I would run when I was home in North Carolina or traveling, but honestly thought maybe I was beyond my running years. At 24 years old. HAH!

After my third winter in Colorado, I was nervous for the summer. I’d fallen in love with uphill skiing, one activity that gives me a rush very similar to the runner’s high. I love hiking, but it’s not quite the same. I was nervous about missing that level of adrenaline and exertion over the summer.

My knees were sore after skiing 90 days in six months, so I turned to physical therapy. When I made the comment that I used to run all the time and assumed I’d passed my running prime, my therapist scoffed at me. He was determined to help me recover from skiing and get me back running.

We started a regimen of Graston and dry needling (holy hell the pain!), gave me a taping technique to keep my kneecap in place, and assigned me exercises to do to strengthen my glutes, hamstrings, and quads. I left for a month in Costa Rica, where I ran and did my PT every day.

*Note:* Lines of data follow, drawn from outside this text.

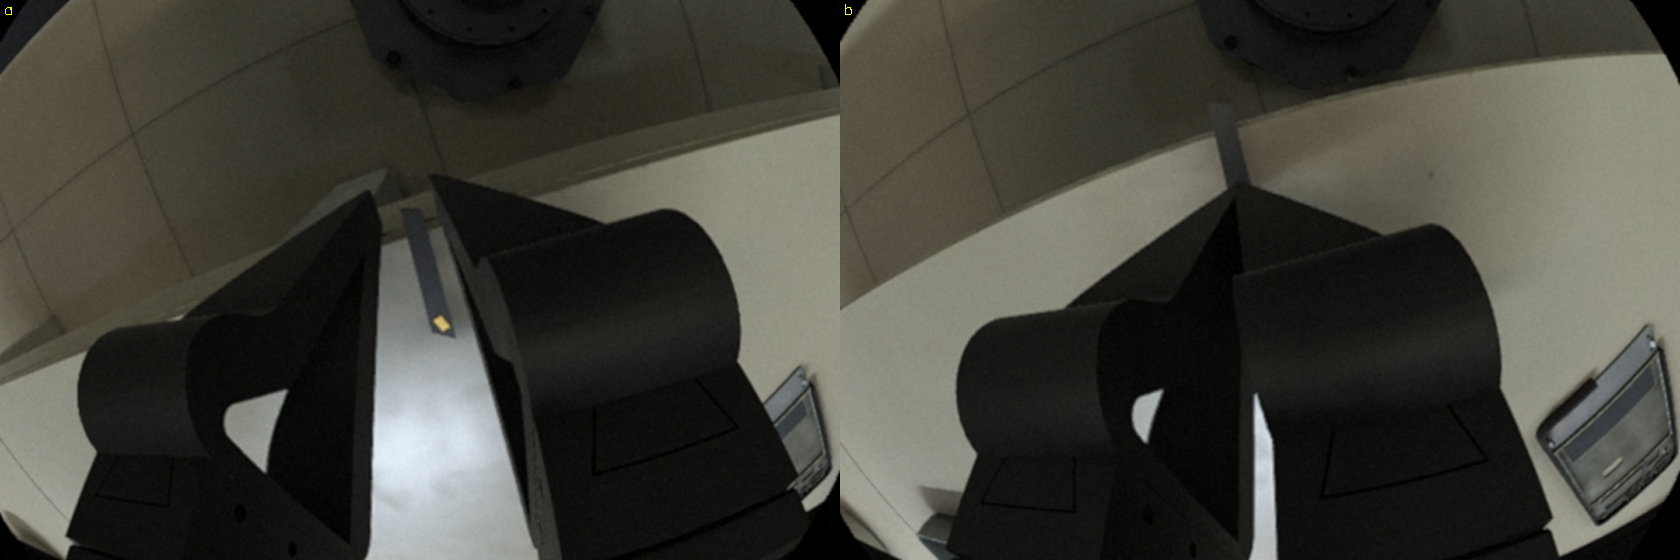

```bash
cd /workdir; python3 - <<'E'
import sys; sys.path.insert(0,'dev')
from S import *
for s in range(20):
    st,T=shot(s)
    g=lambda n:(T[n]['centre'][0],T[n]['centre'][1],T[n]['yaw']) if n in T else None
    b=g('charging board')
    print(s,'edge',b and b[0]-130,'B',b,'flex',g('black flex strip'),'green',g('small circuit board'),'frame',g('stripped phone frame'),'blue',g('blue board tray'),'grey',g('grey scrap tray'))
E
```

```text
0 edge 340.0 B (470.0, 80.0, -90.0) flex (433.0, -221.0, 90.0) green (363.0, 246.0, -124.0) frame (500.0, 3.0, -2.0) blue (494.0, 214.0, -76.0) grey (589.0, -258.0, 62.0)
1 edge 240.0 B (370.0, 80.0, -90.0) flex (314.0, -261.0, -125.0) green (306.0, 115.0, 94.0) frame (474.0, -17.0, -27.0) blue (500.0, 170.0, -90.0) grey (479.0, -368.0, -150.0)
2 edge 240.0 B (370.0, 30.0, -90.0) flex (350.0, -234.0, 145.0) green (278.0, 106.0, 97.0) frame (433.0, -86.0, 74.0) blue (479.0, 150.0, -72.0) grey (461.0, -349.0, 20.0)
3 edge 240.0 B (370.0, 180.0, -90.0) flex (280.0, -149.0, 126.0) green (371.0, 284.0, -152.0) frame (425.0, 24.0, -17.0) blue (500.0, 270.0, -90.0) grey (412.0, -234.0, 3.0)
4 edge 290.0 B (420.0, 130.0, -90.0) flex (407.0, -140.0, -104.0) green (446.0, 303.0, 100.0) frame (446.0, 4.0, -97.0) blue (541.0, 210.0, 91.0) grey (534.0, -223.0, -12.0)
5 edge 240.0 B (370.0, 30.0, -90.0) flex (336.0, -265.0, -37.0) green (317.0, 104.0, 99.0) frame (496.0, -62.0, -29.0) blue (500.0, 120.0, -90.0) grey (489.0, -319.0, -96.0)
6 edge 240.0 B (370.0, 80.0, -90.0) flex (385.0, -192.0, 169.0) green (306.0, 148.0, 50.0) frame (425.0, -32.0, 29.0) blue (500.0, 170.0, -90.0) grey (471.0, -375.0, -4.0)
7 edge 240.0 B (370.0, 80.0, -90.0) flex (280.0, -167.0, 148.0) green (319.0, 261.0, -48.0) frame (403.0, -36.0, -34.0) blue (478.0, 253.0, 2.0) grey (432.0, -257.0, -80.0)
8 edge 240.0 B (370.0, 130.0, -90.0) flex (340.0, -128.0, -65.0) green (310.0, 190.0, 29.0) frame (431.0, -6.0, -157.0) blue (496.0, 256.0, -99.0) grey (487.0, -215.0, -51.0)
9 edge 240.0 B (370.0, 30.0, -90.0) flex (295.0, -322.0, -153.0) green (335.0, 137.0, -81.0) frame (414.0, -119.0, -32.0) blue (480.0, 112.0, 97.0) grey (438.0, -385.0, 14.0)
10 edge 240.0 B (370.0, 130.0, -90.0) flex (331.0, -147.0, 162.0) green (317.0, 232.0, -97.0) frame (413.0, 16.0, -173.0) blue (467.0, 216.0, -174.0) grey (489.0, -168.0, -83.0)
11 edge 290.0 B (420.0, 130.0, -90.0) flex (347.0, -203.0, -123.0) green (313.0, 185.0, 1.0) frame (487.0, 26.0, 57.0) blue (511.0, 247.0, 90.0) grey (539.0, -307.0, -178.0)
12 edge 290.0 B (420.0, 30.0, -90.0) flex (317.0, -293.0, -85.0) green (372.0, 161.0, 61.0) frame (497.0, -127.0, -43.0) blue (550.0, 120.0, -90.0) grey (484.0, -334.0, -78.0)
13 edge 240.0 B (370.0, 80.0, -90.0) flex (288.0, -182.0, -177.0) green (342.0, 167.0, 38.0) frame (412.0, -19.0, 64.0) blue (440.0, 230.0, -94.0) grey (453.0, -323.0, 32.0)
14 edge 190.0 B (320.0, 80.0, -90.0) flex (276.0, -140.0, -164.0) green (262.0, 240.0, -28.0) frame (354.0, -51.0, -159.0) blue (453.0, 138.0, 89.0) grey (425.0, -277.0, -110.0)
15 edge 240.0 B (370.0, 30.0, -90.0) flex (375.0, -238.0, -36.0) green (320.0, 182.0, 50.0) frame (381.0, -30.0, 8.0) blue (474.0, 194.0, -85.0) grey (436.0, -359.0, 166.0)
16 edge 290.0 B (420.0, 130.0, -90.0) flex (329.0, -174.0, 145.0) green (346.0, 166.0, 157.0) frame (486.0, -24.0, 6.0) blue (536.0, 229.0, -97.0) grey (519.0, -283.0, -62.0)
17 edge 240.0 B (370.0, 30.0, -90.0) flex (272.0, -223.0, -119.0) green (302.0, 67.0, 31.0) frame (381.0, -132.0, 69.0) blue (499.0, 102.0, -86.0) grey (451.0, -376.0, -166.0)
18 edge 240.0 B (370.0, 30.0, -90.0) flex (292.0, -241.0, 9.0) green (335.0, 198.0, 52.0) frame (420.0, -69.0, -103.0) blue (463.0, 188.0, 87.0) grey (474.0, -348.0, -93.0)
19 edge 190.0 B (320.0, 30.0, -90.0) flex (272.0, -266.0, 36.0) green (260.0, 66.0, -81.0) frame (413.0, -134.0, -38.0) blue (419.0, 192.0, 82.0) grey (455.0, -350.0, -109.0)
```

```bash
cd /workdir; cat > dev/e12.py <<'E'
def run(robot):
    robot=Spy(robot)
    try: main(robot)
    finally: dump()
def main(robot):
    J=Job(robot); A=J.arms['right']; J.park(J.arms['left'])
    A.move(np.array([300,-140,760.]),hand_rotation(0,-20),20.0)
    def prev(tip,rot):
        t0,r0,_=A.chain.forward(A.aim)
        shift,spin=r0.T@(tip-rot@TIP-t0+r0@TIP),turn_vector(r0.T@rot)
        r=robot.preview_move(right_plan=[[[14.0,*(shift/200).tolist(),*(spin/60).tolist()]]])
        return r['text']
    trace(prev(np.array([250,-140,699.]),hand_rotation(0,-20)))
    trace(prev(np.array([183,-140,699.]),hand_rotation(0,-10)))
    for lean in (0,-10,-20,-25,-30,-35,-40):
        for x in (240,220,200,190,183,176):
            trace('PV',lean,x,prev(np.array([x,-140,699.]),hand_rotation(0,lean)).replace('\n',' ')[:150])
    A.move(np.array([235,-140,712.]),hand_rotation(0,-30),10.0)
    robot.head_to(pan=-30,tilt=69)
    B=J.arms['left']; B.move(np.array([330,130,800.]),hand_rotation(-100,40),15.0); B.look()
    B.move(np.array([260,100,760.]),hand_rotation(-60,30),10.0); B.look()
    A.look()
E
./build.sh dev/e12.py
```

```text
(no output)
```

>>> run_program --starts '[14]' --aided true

Dry needling – targeting muscle tension rather than energy fields like in acupuncture
Post-dry needling heat packs

Upon returning to Breckenridge, my roommate Misty announced that she was going to train for a trail half marathon and invited me to go on a run with her. I was hesitant as I had never really done any trail running and was nervous about slowing her down. But it was beautiful out and she was insistent. It was only three miles, but kicked my butt regardless! And absolutely hooked me!

All summer long I ran the trails. I discovered a trail system near town that had some long flat sections, a rarity for Colorado trails that are known for being straight uphill / downhill. Don’t get me wrong, there were definitely still hills, but I could find my stride on most of this loop.

I ended up doing quite a few training runs with Misty. One was on the Colorado Trail at Copper Mountain. 6 miles there took us into a section of the woods covered in ferns and moss that made me think of the PNW. Foreshadowing!

One of the most memorable was her long 10 mile run. If you’ve been to Breck, the route will make sense to you. We ran up the Burro Trail, connected to Wheeler, crossed over the saddle of Peak 10, and down the access road. A lot of the Wheeler section was a hike as it was super steep. But at the end of the run, we felt SO accomplished! And sore. And starving. I ate so many sweet potato tater tots and cheese curds while lying prone on our living room floor.

I’ll forever be indebted to Misty for motivating me to get out running on the trails.

I’ll forever be indebted to Nathan, my physical therapist, for making it happen! His work got me running 3-7 miles probably about 5 times a week, plus running stairs at work at the restaurant and summertime hikes.

How did he do it? Here are my go-to PT exercises to keep my knees happy and my legs strong!



One-legged squats

To kick these up a notch, stand on a step to dip down further in your squat!

Warrior 3 dips

Hover your right foot off the ground. Keeping your left leg straight and strong (no hyperextension in the knee), move fluidly into a warrior three position. Rise back to standing, engaging your standing leg hamstring. 8-10 reps, switch sides.

Walking lunges with a twist

From standing, step forward into your lunge, and then twist through the thoracic spine in the direction of your forward leg. Step your back foot up and lunge on the other side.

Side steps with a band

Break out the resistance band! Lower the booty into a squat, and step out to the side with your band around your calves. Keep moving in one direction for 8-10 reps and then switch to the other direction. Keep the squat the whole time.

Standing leg raises with a band

YAY glutes! You might need to grab a counter or a wall to help balance here. Stand upright with the band around your calves. Slowly kick your right foot back at an angle against the band. 8-10 reps and then switch.

Leg presses

I no longer have access to a leg press weight machine, so I have to find creative ways to get these in. 😉 Thanks, Nic!

Keep in mind, the exercises were given to me by my physical therapist for my specific knee issues (aka, I am not a trained PT), but they’re good exercises to add to anyone’s, especially runners’, strength training routines.